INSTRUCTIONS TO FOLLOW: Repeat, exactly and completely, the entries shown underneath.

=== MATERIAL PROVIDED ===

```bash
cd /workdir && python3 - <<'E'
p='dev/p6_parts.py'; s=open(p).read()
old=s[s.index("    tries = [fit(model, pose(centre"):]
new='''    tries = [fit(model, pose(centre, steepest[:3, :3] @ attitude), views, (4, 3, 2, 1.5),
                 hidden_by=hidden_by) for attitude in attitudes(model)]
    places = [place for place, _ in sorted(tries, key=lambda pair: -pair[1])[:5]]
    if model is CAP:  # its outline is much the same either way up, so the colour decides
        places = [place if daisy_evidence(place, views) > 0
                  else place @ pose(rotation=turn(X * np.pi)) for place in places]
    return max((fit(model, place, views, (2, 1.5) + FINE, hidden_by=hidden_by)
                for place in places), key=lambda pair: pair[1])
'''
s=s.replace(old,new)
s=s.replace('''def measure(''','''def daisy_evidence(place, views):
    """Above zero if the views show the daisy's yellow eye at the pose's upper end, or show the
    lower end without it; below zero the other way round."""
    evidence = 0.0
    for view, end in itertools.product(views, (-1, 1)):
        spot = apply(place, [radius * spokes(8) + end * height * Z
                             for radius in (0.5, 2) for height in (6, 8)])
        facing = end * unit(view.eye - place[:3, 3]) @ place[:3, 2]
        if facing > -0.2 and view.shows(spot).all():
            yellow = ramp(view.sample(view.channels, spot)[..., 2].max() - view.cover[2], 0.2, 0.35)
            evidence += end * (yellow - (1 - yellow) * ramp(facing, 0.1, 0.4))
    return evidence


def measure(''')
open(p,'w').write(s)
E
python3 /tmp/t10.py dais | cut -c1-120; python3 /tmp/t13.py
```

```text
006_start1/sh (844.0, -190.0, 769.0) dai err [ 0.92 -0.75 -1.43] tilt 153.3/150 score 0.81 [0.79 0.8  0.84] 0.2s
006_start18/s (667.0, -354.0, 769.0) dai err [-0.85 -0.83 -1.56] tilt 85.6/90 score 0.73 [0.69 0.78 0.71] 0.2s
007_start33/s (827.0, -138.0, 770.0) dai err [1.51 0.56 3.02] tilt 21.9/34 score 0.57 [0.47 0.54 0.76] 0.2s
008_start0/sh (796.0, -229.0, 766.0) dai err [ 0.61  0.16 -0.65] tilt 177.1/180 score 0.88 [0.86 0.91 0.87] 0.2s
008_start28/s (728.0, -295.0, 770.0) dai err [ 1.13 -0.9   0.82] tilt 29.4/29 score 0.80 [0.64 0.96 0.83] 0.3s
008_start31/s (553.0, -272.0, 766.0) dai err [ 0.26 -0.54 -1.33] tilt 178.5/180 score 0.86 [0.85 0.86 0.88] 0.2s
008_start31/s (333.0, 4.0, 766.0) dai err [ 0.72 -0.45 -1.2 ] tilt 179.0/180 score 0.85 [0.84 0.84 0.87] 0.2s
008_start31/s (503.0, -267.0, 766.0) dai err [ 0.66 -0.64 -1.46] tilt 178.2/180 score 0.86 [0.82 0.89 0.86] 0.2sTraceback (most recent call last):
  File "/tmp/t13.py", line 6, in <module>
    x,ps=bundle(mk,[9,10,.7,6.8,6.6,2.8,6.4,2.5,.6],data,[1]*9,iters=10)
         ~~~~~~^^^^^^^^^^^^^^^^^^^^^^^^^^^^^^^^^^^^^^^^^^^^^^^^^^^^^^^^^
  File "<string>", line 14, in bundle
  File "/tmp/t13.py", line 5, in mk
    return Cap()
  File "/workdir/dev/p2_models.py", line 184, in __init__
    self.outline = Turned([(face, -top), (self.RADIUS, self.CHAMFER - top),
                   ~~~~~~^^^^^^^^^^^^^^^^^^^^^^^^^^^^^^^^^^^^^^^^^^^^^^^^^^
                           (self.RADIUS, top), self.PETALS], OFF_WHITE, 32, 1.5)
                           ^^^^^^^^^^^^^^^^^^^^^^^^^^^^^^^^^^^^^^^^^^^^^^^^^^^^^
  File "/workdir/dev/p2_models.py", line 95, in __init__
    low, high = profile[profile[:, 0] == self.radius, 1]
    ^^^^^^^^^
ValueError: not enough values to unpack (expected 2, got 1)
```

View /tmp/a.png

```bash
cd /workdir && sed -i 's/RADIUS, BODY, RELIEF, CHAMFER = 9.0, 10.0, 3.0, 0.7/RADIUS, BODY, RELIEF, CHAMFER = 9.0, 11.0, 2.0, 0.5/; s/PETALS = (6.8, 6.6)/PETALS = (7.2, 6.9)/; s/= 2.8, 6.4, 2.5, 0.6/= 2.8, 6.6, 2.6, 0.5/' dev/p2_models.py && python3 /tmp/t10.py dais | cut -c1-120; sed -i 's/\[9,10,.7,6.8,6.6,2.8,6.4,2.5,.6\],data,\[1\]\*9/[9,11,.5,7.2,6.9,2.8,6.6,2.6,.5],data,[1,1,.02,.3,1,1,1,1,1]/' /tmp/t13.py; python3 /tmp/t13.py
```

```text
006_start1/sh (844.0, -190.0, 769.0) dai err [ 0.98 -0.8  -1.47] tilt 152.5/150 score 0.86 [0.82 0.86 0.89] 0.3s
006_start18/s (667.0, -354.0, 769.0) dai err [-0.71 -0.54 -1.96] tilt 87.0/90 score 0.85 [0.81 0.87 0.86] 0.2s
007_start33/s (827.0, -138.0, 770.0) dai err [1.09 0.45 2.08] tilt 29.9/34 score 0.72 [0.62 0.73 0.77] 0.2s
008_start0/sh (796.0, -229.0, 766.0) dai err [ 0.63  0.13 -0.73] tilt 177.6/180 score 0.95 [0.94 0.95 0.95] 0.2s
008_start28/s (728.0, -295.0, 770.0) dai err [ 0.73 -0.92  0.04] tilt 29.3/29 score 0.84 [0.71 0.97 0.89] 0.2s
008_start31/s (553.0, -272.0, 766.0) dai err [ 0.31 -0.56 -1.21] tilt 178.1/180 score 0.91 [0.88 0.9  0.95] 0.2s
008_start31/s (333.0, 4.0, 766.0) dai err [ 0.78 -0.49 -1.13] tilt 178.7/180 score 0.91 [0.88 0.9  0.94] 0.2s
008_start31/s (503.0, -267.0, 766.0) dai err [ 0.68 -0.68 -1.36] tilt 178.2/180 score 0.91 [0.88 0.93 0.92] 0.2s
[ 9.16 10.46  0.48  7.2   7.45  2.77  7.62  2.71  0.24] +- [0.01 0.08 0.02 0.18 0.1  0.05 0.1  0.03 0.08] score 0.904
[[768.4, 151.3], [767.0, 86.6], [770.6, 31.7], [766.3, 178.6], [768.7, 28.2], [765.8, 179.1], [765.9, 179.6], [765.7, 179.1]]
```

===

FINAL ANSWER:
```bash
cd /workdir && python3 - <<'E'
p='dev/p6_parts.py'; s=open(p).read()
old=s[s.index("    tries = [fit(model, pose(centre"):]
new='''    tries = [fit(model, pose(centre, steepest[:3, :3] @ attitude), views, (4, 3, 2, 1.5),
                 hidden_by=hidden_by) for attitude in attitudes(model)]
    places = [place for place, _ in sorted(tries, key=lambda pair: -pair[1])[:5]]
    if model is CAP:  # its outline is much the same either way up, so the colour decides
        places = [place if daisy_evidence(place, views) > 0
                  else place @ pose(rotation=turn(X * np.pi)) for place in places]
    return max((fit(model, place, views, (2, 1.5) + FINE, hidden_by=hidden_by)
                for place in places), key=lambda pair: pair[1])
'''
s=s.replace(old,new)
s=s.replace('''def measure(''','''def daisy_evidence(place, views):
    """Above zero if the views show the daisy's yellow eye at the pose's upper end, or show the
    lower end without it; below zero the other way round."""
    evidence = 0.0
    for view, end in itertools.product(views, (-1, 1)):
        spot = apply(place, [radius * spokes(8) + end * height * Z
                             for radius in (0.5, 2) for height in (6, 8)])
        facing = end * unit(view.eye - place[:3, 3]) @ place[:3, 2]
        if facing > -0.2 and view.shows(spot).all():
            yellow = ramp(view.sample(view.channels, spot)[..., 2].max() - view.cover[2], 0.2, 0.35)
            evidence += end * (yellow - (1 - yellow) * ramp(facing, 0.1, 0.4))
    return evidence


def measure(''')
open(p,'w').write(s)
E
python3 /tmp/t10.py dais | cut -c1-120; python3 /tmp/t13.py
```

```text
006_start1/sh (844.0, -190.0, 769.0) dai err [ 0.92 -0.75 -1.43] tilt 153.3/150 score 0.81 [0.79 0.8  0.84] 0.2s
006_start18/s (667.0, -354.0, 769.0) dai err [-0.85 -0.83 -1.56] tilt 85.6/90 score 0.73 [0.69 0.78 0.71] 0.2s
007_start33/s (827.0, -138.0, 770.0) dai err [1.51 0.56 3.02] tilt 21.9/34 score 0.57 [0.47 0.54 0.76] 0.2s
008_start0/sh (796.0, -229.0, 766.0) dai err [ 0.61  0.16 -0.65] tilt 177.1/180 score 0.88 [0.86 0.91 0.87] 0.2s
008_start28/s (728.0, -295.0, 770.0) dai err [ 1.13 -0.9   0.82] tilt 29.4/29 score 0.80 [0.64 0.96 0.83] 0.3s
008_start31/s (553.0, -272.0, 766.0) dai err [ 0.26 -0.54 -1.33] tilt 178.5/180 score 0.86 [0.85 0.86 0.88] 0.2s
008_start31/s (333.0, 4.0, 766.0) dai err [ 0.72 -0.45 -1.2 ] tilt 179.0/180 score 0.85 [0.84 0.84 0.87] 0.2s
008_start31/s (503.0, -267.0, 766.0) dai err [ 0.66 -0.64 -1.46] tilt 178.2/180 score 0.86 [0.82 0.89 0.86] 0.2sTraceback (most recent call last):
  File "/tmp/t13.py", line 6, in <module>
    x,ps=bundle(mk,[9,10,.7,6.8,6.6,2.8,6.4,2.5,.6],data,[1]*9,iters=10)
         ~~~~~~^^^^^^^^^^^^^^^^^^^^^^^^^^^^^^^^^^^^^^^^^^^^^^^^^^^^^^^^^
  File "<string>", line 14, in bundle
  File "/tmp/t13.py", line 5, in mk
    return Cap()
  File "/workdir/dev/p2_models.py", line 184, in __init__
    self.outline = Turned([(face, -top), (self.RADIUS, self.CHAMFER - top),
                   ~~~~~~^^^^^^^^^^^^^^^^^^^^^^^^^^^^^^^^^^^^^^^^^^^^^^^^^^
                           (self.RADIUS, top), self.PETALS], OFF_WHITE, 32, 1.5)
                           ^^^^^^^^^^^^^^^^^^^^^^^^^^^^^^^^^^^^^^^^^^^^^^^^^^^^^
  File "/workdir/dev/p2_models.py", line 95, in __init__
    low, high = profile[profile[:, 0] == self.radius, 1]
    ^^^^^^^^^
ValueError: not enough values to unpack (expected 2, got 1)
```

View /tmp/a.png

```bash
cd /workdir && sed -i 's/RADIUS, BODY, RELIEF, CHAMFER = 9.0, 10.0, 3.0, 0.7/RADIUS, BODY, RELIEF, CHAMFER = 9.0, 11.0, 2.0, 0.5/; s/PETALS = (6.8, 6.6)/PETALS = (7.2, 6.9)/; s/= 2.8, 6.4, 2.5, 0.6/= 2.8, 6.6, 2.6, 0.5/' dev/p2_models.py && python3 /tmp/t10.py dais | cut -c1-120; sed -i 's/\[9,10,.7,6.8,6.6,2.8,6.4,2.5,.6\],data,\[1\]\*9/[9,11,.5,7.2,6.9,2.8,6.6,2.6,.5],data,[1,1,.02,.3,1,1,1,1,1]/' /tmp/t13.py; python3 /tmp/t13.py
```

```text
006_start1/sh (844.0, -190.0, 769.0) dai err [ 0.98 -0.8  -1.47] tilt 152.5/150 score 0.86 [0.82 0.86 0.89] 0.3s
006_start18/s (667.0, -354.0, 769.0) dai err [-0.71 -0.54 -1.96] tilt 87.0/90 score 0.85 [0.81 0.87 0.86] 0.2s
007_start33/s (827.0, -138.0, 770.0) dai err [1.09 0.45 2.08] tilt 29.9/34 score 0.72 [0.62 0.73 0.77] 0.2s
008_start0/sh (796.0, -229.0, 766.0) dai err [ 0.63  0.13 -0.73] tilt 177.6/180 score 0.95 [0.94 0.95 0.95] 0.2s
008_start28/s (728.0, -295.0, 770.0) dai err [ 0.73 -0.92  0.04] tilt 29.3/29 score 0.84 [0.71 0.97 0.89] 0.2s
008_start31/s (553.0, -272.0, 766.0) dai err [ 0.31 -0.56 -1.21] tilt 178.1/180 score 0.91 [0.88 0.9  0.95] 0.2s
008_start31/s (333.0, 4.0, 766.0) dai err [ 0.78 -0.49 -1.13] tilt 178.7/180 score 0.91 [0.88 0.9  0.94] 0.2s
008_start31/s (503.0, -267.0, 766.0) dai err [ 0.68 -0.68 -1.36] tilt 178.2/180 score 0.91 [0.88 0.93 0.92] 0.2s
[ 9.16 10.46  0.48  7.2   7.45  2.77  7.62  2.71  0.24] +- [0.01 0.08 0.02 0.18 0.1  0.05 0.1  0.03 0.08] score 0.904
[[768.4, 151.3], [767.0, 86.6], [770.6, 31.7], [766.3, 178.6], [768.7, 28.2], [765.8, 179.1], [765.9, 179.6], [765.7, 179.1]]
```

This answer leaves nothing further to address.